In Crossroads, we recognized that "an unprofitable lease should not be used to determine value for property tax purposes. Rather, the fair rental value should be used." 286 Minn. at 447, 176 N.W.2d at 535. In that case, the owner of a retail store occupied by a Sears department store challenged the county assessor's estimation of market value for real estate tax purposes. Sears had a 25-year lease and paid rent equal to 2.5% of its net retail sales. Id. at 446, 176 N.W.2d at 535. Like the J.C. Penney store in this case, the Sears store's yearly rent fell below market rates for similar stores. The owner claimed that the unprofitable lease decreased the fair market value of the property. This court rejected that argument, and upheld the tax court's adoption of the assessor's higher figures. Id. at 448, 176 N.W.2d at 536. See In re McCannel, 301 N.W.2d 910, 923 (Minn. 1980) (income approach requires estimation of "the income the property will produce or could produce in its present condition, and possibly the income that it would produce if changed"). See also Jennifer J.S. Brooks & Ronald J. Schultz, Market Theory: An Approach to Real Estate Property Valuation for State and Local Tax Purposes, 45 Tax Law. 339, 376 (Winter 1992) (majority of states use market rents to calculate value of income-producing property).
We see no reason to depart from our holdings in Crossroads and McCannel.
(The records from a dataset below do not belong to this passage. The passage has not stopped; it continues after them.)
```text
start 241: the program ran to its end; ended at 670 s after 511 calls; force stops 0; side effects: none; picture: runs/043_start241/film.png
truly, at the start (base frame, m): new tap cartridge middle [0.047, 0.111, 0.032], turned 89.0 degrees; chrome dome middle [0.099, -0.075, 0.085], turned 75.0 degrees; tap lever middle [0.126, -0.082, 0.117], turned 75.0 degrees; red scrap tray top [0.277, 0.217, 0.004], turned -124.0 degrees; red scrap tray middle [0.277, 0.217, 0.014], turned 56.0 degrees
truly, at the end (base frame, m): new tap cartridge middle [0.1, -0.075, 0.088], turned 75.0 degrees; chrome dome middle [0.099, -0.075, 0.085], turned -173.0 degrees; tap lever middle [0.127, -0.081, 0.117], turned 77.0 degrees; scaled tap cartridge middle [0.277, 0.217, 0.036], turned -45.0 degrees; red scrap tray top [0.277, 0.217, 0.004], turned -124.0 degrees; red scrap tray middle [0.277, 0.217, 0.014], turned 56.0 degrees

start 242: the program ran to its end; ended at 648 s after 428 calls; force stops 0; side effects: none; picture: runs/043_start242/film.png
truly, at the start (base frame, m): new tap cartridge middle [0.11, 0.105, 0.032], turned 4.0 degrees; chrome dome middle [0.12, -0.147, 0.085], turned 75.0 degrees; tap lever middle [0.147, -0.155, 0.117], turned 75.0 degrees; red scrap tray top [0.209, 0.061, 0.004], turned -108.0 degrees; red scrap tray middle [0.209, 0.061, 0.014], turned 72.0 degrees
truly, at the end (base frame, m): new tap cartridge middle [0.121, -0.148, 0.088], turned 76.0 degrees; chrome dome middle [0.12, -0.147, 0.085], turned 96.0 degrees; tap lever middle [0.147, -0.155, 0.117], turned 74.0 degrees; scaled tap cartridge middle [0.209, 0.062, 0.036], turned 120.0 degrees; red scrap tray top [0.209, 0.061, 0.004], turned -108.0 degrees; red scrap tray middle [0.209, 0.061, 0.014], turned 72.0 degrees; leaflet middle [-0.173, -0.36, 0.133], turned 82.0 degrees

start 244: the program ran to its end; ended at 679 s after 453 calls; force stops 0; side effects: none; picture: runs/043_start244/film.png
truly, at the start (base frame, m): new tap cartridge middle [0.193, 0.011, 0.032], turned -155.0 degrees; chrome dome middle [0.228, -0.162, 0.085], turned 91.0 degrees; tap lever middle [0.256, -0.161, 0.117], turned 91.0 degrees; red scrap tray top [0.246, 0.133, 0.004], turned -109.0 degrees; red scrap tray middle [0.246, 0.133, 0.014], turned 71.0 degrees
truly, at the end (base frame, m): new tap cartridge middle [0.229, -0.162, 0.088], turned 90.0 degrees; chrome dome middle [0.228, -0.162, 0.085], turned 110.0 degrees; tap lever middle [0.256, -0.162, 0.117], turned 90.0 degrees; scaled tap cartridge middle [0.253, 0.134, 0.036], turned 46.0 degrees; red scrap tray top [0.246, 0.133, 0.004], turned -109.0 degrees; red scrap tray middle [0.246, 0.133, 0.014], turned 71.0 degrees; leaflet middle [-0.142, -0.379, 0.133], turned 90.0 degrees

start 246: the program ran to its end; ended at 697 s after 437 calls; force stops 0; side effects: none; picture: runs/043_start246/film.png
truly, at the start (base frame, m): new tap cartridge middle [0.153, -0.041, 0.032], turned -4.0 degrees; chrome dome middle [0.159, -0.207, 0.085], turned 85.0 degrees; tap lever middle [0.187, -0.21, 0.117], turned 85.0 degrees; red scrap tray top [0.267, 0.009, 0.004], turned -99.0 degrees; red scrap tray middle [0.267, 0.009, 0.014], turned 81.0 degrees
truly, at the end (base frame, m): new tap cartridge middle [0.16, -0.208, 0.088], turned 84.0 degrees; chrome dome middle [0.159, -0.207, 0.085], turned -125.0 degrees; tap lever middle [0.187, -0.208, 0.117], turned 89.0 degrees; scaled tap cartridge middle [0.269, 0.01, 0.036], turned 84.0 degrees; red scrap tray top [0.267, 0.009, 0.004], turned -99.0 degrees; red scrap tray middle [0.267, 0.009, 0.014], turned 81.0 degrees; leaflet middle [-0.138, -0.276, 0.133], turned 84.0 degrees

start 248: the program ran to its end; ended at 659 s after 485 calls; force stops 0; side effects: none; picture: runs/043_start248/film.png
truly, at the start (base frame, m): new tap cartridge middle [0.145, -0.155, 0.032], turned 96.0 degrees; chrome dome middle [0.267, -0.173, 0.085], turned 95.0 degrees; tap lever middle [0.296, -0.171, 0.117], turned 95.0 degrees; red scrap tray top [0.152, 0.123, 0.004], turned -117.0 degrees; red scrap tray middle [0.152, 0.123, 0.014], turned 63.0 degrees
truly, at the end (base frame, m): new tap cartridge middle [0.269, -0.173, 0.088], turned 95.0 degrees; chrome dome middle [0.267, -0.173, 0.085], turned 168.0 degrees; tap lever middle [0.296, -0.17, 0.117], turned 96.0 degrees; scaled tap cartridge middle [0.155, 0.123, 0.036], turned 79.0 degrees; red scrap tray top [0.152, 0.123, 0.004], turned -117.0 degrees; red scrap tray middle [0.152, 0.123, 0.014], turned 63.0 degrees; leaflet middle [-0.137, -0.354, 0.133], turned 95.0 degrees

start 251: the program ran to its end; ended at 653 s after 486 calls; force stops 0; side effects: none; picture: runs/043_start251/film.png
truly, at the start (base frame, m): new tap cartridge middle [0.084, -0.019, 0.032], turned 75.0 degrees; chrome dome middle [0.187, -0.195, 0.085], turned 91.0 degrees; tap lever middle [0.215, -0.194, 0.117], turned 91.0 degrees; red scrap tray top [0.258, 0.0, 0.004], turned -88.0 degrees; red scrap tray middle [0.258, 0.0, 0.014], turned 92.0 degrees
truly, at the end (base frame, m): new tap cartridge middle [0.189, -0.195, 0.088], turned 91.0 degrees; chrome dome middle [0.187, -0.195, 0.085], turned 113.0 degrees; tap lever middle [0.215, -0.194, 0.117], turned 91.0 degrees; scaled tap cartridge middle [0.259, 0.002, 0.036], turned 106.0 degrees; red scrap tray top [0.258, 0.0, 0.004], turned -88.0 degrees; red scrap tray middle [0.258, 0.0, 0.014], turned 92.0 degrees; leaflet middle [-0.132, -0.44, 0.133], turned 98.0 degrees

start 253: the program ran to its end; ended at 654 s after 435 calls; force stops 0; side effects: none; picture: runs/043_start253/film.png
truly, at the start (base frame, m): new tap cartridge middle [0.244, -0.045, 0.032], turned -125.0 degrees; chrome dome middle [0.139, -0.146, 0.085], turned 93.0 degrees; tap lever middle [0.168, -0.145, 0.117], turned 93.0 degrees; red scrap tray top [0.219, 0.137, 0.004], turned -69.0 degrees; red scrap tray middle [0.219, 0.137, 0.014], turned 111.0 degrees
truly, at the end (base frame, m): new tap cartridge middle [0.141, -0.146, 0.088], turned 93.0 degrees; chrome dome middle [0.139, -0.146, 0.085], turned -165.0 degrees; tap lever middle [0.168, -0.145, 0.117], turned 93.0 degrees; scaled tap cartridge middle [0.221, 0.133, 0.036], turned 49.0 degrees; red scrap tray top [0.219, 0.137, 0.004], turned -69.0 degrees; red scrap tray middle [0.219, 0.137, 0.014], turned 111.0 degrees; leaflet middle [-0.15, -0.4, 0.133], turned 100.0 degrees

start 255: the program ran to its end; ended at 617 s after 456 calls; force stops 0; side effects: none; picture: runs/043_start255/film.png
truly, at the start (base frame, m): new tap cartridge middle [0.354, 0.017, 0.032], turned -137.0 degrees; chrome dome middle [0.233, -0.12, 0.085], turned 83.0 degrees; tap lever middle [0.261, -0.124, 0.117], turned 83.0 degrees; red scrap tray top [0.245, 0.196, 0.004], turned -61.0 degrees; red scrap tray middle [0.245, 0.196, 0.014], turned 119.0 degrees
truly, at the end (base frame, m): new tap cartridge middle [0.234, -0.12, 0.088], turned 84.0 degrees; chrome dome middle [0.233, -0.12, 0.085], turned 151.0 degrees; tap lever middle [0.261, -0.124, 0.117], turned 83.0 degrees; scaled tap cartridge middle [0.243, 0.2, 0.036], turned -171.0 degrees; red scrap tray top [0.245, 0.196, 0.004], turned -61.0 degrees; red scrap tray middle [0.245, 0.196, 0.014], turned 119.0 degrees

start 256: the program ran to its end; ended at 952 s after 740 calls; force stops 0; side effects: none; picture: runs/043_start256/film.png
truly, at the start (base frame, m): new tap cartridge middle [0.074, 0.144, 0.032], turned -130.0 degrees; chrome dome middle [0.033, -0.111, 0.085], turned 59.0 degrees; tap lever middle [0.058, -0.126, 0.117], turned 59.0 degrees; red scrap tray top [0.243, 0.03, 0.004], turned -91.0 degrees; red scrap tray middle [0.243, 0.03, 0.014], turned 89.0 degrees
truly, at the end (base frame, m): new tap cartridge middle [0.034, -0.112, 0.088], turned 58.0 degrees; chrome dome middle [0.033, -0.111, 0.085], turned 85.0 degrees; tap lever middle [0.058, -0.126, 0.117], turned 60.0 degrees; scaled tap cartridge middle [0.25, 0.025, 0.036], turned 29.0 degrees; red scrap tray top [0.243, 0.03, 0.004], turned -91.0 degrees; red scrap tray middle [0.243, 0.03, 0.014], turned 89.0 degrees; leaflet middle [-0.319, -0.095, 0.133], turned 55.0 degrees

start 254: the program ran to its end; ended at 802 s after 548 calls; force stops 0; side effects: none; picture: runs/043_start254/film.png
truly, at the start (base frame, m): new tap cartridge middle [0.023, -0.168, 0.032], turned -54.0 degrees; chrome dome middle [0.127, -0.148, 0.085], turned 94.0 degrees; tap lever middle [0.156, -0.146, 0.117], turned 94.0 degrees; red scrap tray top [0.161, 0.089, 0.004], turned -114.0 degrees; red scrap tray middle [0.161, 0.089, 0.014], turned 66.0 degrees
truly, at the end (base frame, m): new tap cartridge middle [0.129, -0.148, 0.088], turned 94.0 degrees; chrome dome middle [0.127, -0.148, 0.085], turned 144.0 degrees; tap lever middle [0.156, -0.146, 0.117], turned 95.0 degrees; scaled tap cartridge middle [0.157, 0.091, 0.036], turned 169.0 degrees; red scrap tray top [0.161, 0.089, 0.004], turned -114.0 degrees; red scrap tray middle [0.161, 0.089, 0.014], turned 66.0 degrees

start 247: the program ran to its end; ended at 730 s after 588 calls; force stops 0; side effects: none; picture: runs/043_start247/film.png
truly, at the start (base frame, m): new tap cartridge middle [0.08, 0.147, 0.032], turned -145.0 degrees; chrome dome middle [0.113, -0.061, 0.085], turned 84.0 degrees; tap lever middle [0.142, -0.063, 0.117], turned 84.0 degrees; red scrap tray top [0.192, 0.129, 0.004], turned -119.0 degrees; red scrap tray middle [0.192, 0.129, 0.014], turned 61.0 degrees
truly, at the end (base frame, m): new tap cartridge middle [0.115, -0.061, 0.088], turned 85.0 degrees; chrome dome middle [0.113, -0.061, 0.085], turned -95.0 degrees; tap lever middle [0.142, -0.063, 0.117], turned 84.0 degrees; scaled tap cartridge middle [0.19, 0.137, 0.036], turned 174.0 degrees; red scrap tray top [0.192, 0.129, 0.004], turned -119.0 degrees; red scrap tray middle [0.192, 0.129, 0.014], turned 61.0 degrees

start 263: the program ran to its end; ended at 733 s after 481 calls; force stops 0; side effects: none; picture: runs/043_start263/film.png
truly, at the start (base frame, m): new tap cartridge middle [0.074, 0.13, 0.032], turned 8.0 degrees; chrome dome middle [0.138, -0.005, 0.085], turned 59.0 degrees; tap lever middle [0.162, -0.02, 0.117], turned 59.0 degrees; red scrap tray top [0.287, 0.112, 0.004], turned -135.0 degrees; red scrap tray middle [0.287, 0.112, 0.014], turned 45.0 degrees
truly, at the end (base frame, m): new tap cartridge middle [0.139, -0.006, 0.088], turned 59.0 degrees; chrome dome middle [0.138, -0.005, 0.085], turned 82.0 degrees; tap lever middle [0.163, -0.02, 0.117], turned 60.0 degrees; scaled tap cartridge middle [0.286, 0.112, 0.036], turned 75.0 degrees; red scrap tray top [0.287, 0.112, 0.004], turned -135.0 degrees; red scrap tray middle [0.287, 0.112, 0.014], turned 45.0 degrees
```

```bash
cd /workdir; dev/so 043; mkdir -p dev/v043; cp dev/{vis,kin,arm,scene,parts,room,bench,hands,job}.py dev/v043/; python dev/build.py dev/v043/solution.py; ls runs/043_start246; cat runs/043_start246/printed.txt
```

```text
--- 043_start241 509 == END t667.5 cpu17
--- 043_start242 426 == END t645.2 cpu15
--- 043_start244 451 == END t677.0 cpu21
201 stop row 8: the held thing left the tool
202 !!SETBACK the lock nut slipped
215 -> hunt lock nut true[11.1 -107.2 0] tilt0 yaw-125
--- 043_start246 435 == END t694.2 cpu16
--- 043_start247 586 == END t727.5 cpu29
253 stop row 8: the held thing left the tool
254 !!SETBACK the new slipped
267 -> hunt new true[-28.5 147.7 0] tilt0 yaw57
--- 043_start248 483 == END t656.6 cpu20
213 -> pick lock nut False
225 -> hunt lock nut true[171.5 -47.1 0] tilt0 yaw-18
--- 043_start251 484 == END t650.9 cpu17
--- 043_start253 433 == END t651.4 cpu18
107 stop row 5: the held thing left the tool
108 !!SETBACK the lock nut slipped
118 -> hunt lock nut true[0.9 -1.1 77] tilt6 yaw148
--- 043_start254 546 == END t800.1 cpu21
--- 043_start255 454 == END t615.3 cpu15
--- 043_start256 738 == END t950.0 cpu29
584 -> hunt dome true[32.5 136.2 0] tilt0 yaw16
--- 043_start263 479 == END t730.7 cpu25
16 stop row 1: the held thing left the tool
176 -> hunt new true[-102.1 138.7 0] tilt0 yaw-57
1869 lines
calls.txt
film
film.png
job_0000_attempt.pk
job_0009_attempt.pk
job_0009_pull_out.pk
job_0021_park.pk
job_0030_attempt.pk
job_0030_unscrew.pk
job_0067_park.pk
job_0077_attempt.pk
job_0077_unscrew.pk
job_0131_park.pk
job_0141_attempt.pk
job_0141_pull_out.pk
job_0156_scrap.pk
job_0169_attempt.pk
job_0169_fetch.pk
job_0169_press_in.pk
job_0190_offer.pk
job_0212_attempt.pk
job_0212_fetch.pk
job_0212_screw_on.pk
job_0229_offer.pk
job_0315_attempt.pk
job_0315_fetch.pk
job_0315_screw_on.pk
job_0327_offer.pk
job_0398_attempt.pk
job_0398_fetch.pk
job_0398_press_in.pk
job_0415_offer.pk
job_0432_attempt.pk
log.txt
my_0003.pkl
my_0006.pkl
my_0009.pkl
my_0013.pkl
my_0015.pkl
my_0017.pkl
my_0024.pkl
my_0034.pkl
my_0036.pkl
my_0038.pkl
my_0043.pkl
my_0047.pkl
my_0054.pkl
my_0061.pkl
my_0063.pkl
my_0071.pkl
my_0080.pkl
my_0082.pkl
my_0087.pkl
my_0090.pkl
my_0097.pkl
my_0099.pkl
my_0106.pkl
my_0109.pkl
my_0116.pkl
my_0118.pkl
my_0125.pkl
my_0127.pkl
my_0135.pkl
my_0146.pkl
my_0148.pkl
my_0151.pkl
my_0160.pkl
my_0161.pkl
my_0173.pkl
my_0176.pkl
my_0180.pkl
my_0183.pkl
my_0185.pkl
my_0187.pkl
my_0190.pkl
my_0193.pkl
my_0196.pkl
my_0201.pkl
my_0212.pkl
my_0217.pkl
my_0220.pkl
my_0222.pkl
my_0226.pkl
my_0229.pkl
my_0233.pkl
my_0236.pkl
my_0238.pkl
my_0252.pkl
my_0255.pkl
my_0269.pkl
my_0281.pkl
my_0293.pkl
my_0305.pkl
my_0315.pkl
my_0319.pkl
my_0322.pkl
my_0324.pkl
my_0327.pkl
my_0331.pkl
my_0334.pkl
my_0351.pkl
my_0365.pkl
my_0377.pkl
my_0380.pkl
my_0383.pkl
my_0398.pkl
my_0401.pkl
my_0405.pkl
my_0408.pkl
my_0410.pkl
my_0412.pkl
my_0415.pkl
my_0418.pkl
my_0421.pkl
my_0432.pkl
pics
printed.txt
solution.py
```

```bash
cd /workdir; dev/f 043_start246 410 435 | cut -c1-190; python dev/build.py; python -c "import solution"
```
The tax court's determination that J.C. Penney was paying below-market rent is a fact question, which this court will not disturb "where the evidence, as a whole, supports the decision." Manthey v. Commissioner of Revenue, 468 N.W.2d 548, 550 (Minn.1991). In this case, both TMG's expert and the county assessor agreed that J.C. Penney was paying below-market rent on a long-term lease. Therefore, the county assessor used the higher rent paid by another anchor store in the same mall to estimate the market rate. The tax court adopted the county's assessment of $740,600, noting that K-Mart entered into its lease more recently than J.C. Penney, in 1992. In light of established case law and the evidence supporting the county's appraisal, we find that the tax court's decision was not an abuse of discretion.IV.
TMG's final assertion is that the tax court should have adopted its $415,000 valuation because the Goodhue County District Court allegedly considered that figure the correct value of the property during the foreclosure proceedings. This argument is without merit. The district court that confirmed TMG's $156,000 bid at the foreclosure sale did not state that TMG's appraisal was the true market value of the property. The court instead found that the bid "does not by itself suggest any lack of good faith" and was not "unconscionably low."
More to the point, the tax court is required by statute to "hear, consider, and determine without a jury every appeal de novo." Minn.Stat. § 271.06, subd. 6 (1994). See Red Owl Stores, Inc. v. Commissioner of Tax., 264 Minn. 1, 5, 117 N.W.2d 401, 405 (Minn.1962) (appeals from order of commissioner of revenue are to be tried de novo). Furthermore, tax assessors are required to value all property at its market value. Minn. Stat. § 273.11, subd. 1 (1994). Market value is expressly defined as the price "which could be obtained at a private sale or an auction sale * * *. The price obtained at a forced sale shall not be considered." Minn.Stat. § 272.03, subd. 8 (1994) (emphasis added). Therefore, the tax court correctly rejected TMG's valuation of the property from the foreclosure sale appraisal.